This concern isn’t without merit, records obtained by The Assembly indicate. 

From 2010 to 2020, North Carolina juries returned guilty verdicts in 62 of 64 capital trials—58 for first-degree murder and four for second-degree murder—with one acquittal and one hung jury. (Earlier this year, a Warren County jury also deadlocked on a capital murder charge.)  

By comparison, between fiscal years 2011 and 2021, prosecutors lost about 15 percent of nearly 600 noncapital murder trials that involved attorneys from the Office of Indigent Defense Services, which provides representation to defendants who can’t afford their own lawyers, including in most murder cases. In another 20 percent of those trials, juries found defendants guilty of lesser offenses than first-degree murder. 

Wake County had even more disparate results. All 11 death-qualified juries in the ACLU’s study found defendants guilty of first-degree murder. Wake prosecutors lost five of 12 noncapital murder trials, as The Assembly has previously reported. 

In court, Wake County Assistant District Attorney Kathryn Pomeroy said these outcomes had nothing to do with juries’ makeup. “Prosecutors aren’t going to seek the death penalty if our case for first-degree murder isn’t incredibly strong,” she said.  

Before Gillard’s trial, his lawyers asked Judge Ridgeway to prohibit death qualification. They pointed to a decade-old study—conducted by the Michigan State University academics who later studied death qualification in Wake County for the ACLU—showing that North Carolina prosecutors disproportionately used peremptory strikes against African Americans. 

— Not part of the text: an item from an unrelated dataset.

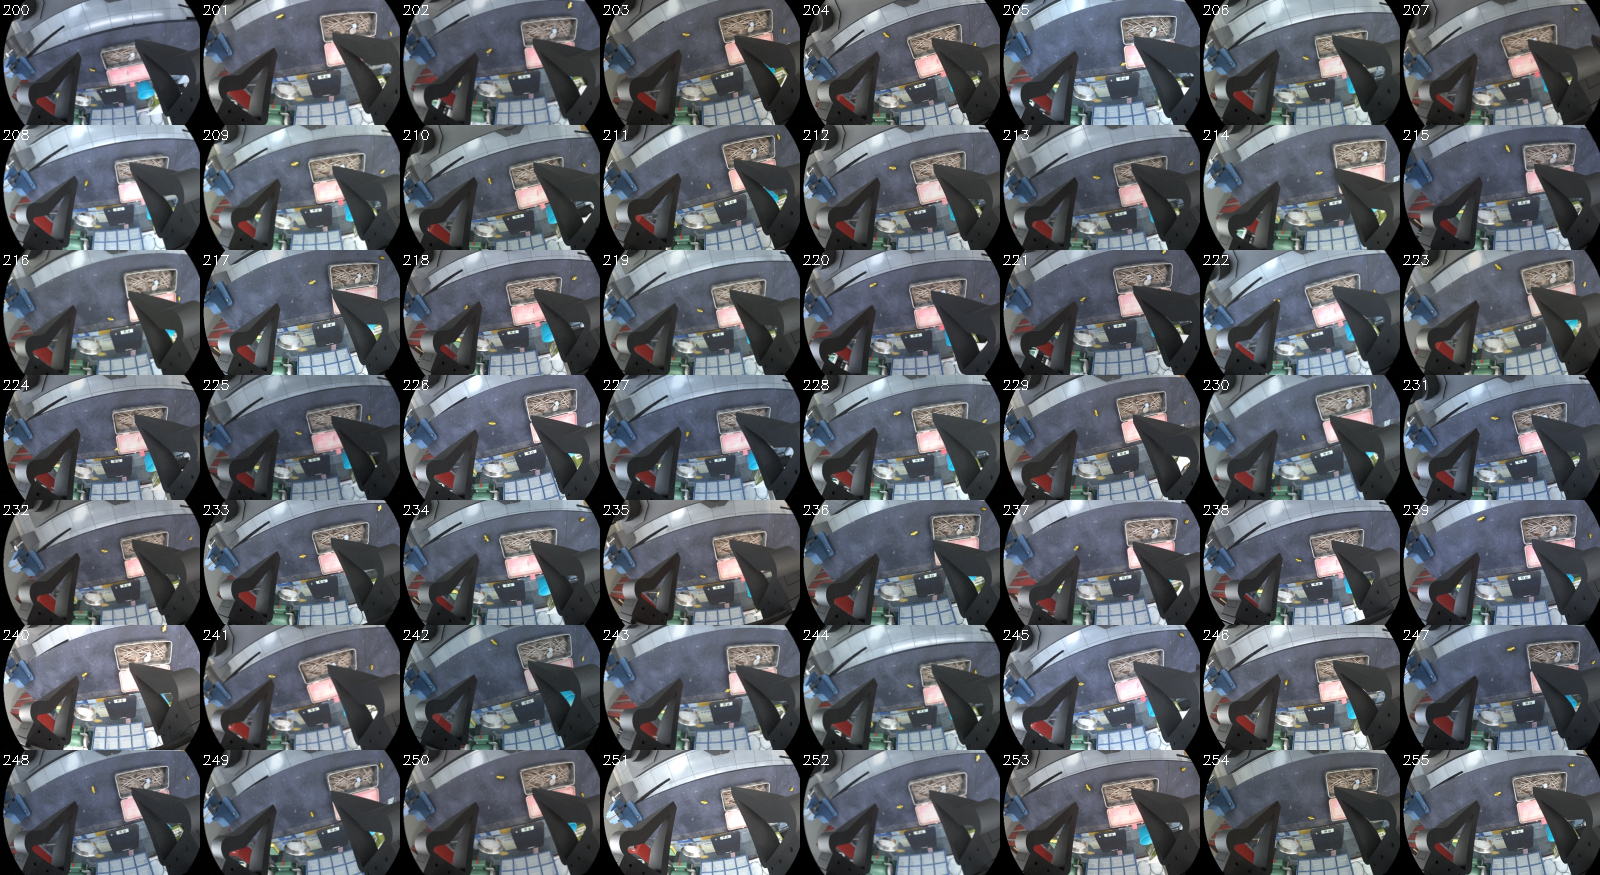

Seaga Edward Gillard was convicted in the double murder at a Raleigh motel and sentenced to death in 2019. (CCBI)

Ridgeway declined. Nearly a third of eligible prospective jurors in Gillard’s trial were excluded because of their beliefs about the death penalty, according to court records. 

By detailing the effects of death qualification in Wake County in Hill’s motion, the ACLU hoped to change Ridgeway’s mind. In hearings this summer and last month, Hill’s lawyers presented the study within a larger narrative: “Discrimination causing distrust causing disqualification.” 

Pomeroy argued in the November hearing that regardless of their race or religion, death-disqualified jurors are “treated no differently than any other members who can’t follow the law.”

But that’s a chicken-and-egg problem, Hill’s lawyers said. African Americans are skeptical about the death penalty because they’ve seen its application. 

North Carolina has executed more than 800 people since 1726, when its first documented hanging occurred. More than 70 percent of them were Black. Today, 54 percent of the 137 people on death row are Black, according to the Department of Public Safety, though African Americans comprise 22 percent of the state’s population. 

“We’re the ones that get stopped, that get frisked, that are targeted by every drug campaign,” ACLU attorney Henderson Hill (no relation to Brandon Hill), who is Black, told Ridgeway. “But our views about the death penalty, which grow out of 400 years of history, are somehow invalid.”

‘White People with Pocket Protectors’

Until the 1940s, state law mandated death sentences for murder, rape, burglary, and arson. That made death qualification logical: Anyone who could not impose the death penalty might acquit. 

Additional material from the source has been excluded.